The Fund-Level Loan That Moves IRR, Not DPI

Private equity funds borrow in two places that have nothing to do with the leverage inside a buyout. One is the NAV facility, secured against the companies a fund already owns, drawn late in life to manufacture distributions and lift DPI. The other is the subscription line, secured against the capital LPs have committed but not yet handed over, drawn from the day a fund opens. Both sit above every individual deal. Both are fund-level leverage. They pull opposite levers on the scorecard.

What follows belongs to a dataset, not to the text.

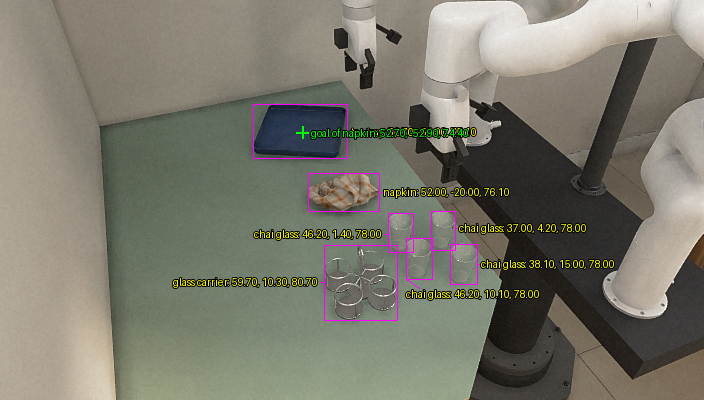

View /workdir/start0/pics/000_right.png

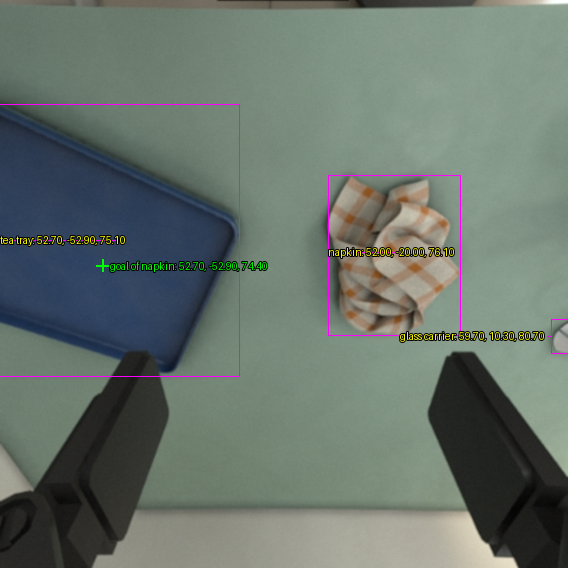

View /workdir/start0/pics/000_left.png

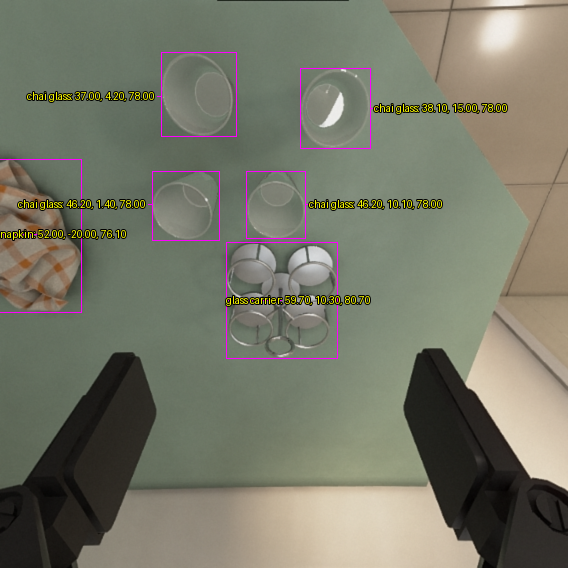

The subscription line is the more common and the less understood of the two. Nearly every institutional buyout fund raised in the last decade has one, and the market for these facilities runs into the hundreds of billions of dollars — one widely cited figure puts commitments north of \$750 billion, though no central registry exists, so treat any single number as an approximation. Most candidates can describe an LBO's debt and have never asked how the equity cheque itself gets funded on closing day. That gap is the opportunity, because the mechanism is simple and the consequence is not.

What a Subscription Line Actually Is: Debt Against Money Not Yet Called

The defining feature is the collateral. The lender is not underwriting a portfolio or a single company — it is underwriting the LPs themselves. The security is the fund's right to call uncalled commitments, and the bank's ultimate recourse, if the fund cannot repay, is to issue the capital calls in the GP's place. The borrowing base is therefore an advance rate against "included" investors — the rated insurers, pension plans, and sovereign funds whose ability to meet a call is not in question. Weaker or unrated LPs are discounted or excluded entirely.

It is a revolving facility, short-term and repeatedly redrawn, priced off a floating base — SOFR or its equivalent — plus a spread typically in the low single digits. Because it is secured against institutional credit rather than risk assets, it is cheaper than almost any other money a fund can touch.

Subscription (Capital-Call) LineNAV Facility
Secured against LPs' undrawn commitments — money not yet calledSecured against the NAV of companies already owned — money already deployed
Drawn from the start of fund life, as a bridge before capital callsDrawn mid-to-late life, once the fund is largely invested
Lender underwrites the LPs' creditworthinessLender underwrites the portfolio's value and distributions
Lifts reported IRR by delaying the capital-call clockLifts DPI by creating distributions before exits arrive

Why It Started: Convenience, Not Engineering

The origin story is mundane, and it matters because it is the legitimate defence. Without a line, a fund calls capital from dozens of LPs every time it needs to fund a deal, an add-on, or a fee — a stream of small, irregular, ten-business-day notices that LPs must each process and wire. The line collapses that into a single source of same-day funds and lets the GP call capital in fewer, larger, scheduled batches, often quarterly.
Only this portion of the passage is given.